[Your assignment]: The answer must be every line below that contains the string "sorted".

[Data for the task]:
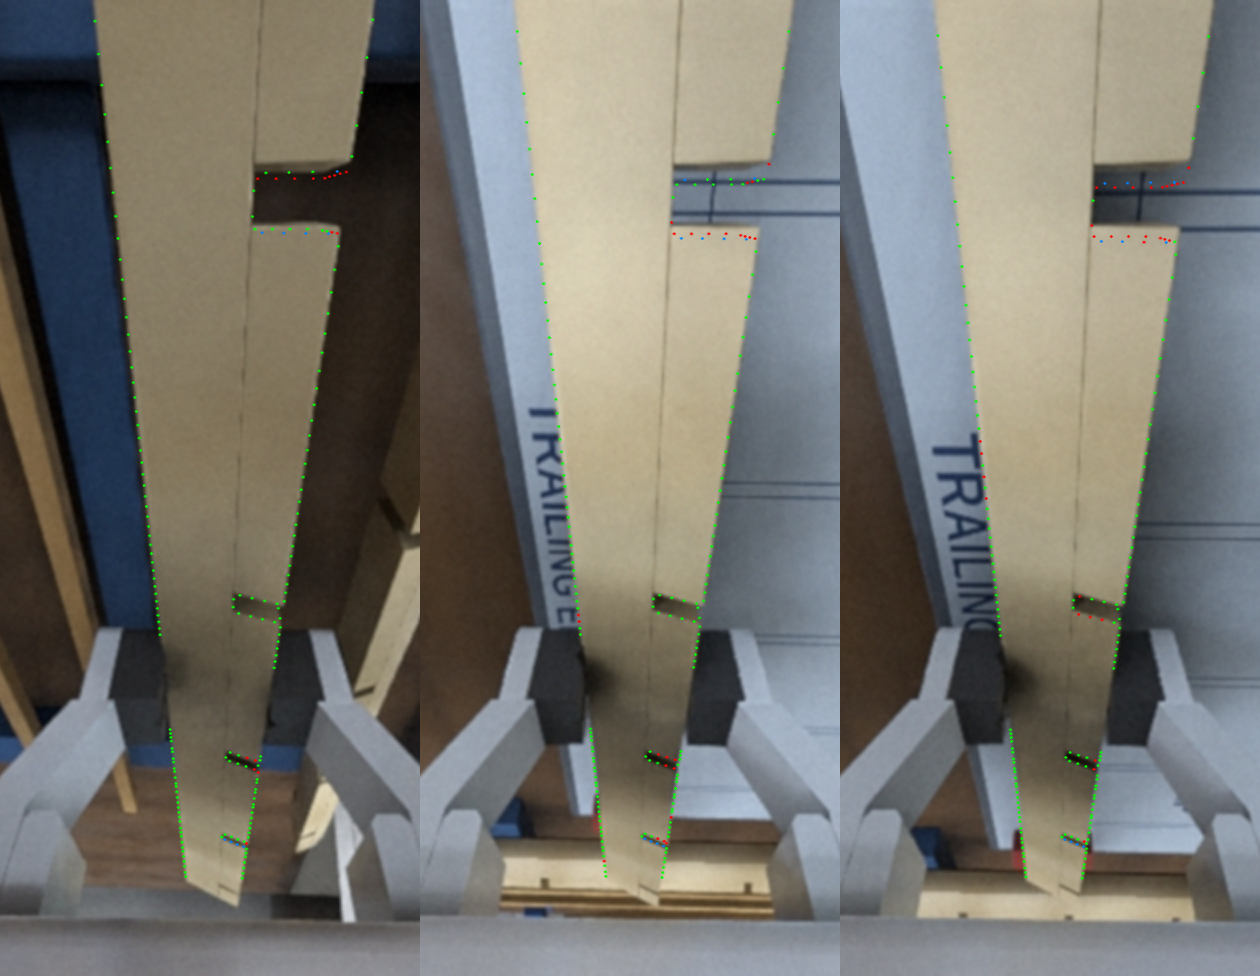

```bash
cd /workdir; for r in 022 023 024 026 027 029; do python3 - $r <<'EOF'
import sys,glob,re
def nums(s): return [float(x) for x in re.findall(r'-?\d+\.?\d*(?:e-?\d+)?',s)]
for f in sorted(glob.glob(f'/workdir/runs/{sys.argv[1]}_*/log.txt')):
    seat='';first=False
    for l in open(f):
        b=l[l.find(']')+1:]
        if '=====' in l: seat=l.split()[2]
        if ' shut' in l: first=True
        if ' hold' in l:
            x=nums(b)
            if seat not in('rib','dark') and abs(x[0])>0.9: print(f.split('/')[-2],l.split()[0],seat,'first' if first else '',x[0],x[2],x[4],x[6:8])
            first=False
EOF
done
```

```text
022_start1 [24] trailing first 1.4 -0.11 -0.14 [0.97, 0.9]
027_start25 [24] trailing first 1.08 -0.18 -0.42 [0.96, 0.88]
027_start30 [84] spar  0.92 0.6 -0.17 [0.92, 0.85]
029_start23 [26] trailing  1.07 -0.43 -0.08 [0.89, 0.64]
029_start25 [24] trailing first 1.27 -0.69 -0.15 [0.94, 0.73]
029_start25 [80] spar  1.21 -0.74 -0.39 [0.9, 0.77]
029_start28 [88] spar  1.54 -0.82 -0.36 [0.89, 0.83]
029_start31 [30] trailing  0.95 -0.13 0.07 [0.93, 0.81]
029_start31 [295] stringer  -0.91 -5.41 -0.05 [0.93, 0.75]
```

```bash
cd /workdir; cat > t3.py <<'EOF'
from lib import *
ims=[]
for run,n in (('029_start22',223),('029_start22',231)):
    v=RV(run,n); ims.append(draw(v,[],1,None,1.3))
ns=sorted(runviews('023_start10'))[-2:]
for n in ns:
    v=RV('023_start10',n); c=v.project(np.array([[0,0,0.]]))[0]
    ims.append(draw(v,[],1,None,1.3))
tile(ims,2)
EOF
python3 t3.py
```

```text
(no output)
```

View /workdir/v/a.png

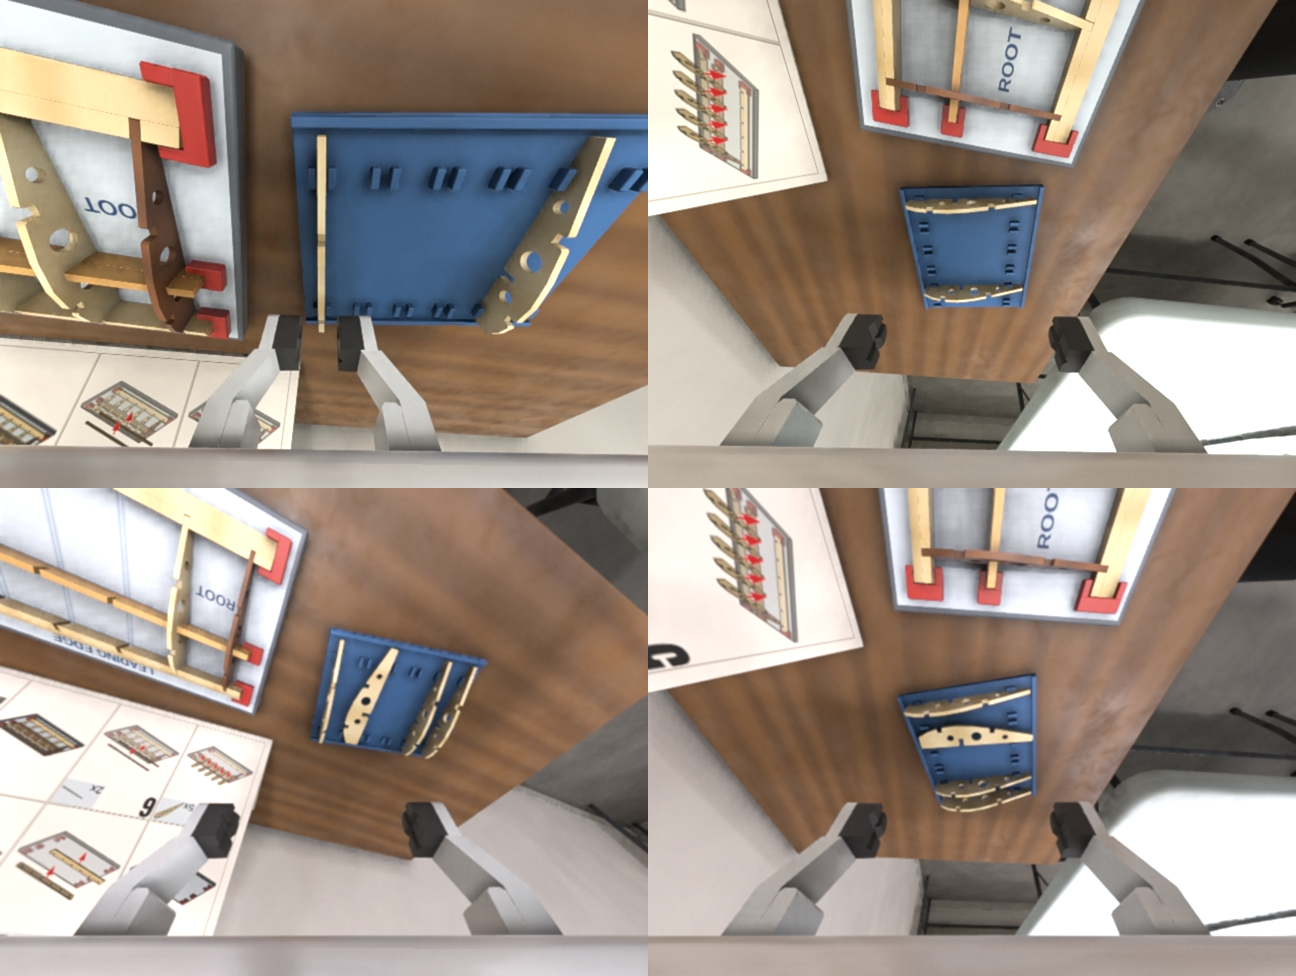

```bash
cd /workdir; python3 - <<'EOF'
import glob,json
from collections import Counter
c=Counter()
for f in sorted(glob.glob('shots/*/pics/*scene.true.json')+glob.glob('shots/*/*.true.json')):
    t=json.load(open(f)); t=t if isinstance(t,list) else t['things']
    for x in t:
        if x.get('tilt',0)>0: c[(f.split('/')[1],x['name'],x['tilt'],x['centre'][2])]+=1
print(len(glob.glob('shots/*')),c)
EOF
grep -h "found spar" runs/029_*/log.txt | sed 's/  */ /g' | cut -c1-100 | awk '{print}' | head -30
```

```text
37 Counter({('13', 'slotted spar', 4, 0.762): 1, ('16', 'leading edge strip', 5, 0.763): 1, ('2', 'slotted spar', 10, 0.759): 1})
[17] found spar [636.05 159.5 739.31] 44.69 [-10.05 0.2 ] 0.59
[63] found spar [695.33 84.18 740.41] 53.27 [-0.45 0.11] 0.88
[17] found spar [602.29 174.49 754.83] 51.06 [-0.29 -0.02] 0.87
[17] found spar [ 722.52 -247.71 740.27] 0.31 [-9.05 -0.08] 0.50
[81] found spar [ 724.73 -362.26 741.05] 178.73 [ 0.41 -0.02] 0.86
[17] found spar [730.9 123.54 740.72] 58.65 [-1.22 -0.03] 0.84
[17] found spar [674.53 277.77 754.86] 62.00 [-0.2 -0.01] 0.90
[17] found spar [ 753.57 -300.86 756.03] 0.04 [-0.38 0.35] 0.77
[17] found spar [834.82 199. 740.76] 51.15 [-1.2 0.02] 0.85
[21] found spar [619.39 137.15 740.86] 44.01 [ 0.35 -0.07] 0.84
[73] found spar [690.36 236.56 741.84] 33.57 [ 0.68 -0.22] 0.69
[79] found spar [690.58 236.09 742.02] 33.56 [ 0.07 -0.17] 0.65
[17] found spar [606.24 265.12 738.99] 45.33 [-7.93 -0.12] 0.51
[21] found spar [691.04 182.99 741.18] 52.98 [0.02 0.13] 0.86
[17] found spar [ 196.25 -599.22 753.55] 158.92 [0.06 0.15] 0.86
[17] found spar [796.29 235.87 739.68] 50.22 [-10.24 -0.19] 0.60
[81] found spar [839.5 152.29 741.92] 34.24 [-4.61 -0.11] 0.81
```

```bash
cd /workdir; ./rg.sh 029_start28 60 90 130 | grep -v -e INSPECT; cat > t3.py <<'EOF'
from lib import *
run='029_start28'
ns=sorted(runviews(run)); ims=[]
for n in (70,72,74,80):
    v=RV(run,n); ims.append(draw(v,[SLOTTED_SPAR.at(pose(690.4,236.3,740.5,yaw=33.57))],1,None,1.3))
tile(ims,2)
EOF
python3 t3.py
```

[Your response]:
for f in sorted(glob.glob(f'/workdir/runs/{sys.argv[1]}_*/log.txt')):
ns=sorted(runviews('023_start10'))[-2:]
for f in sorted(glob.glob('shots/*/pics/*scene.true.json')+glob.glob('shots/*/*.true.json')):
ns=sorted(runviews(run)); ims=[]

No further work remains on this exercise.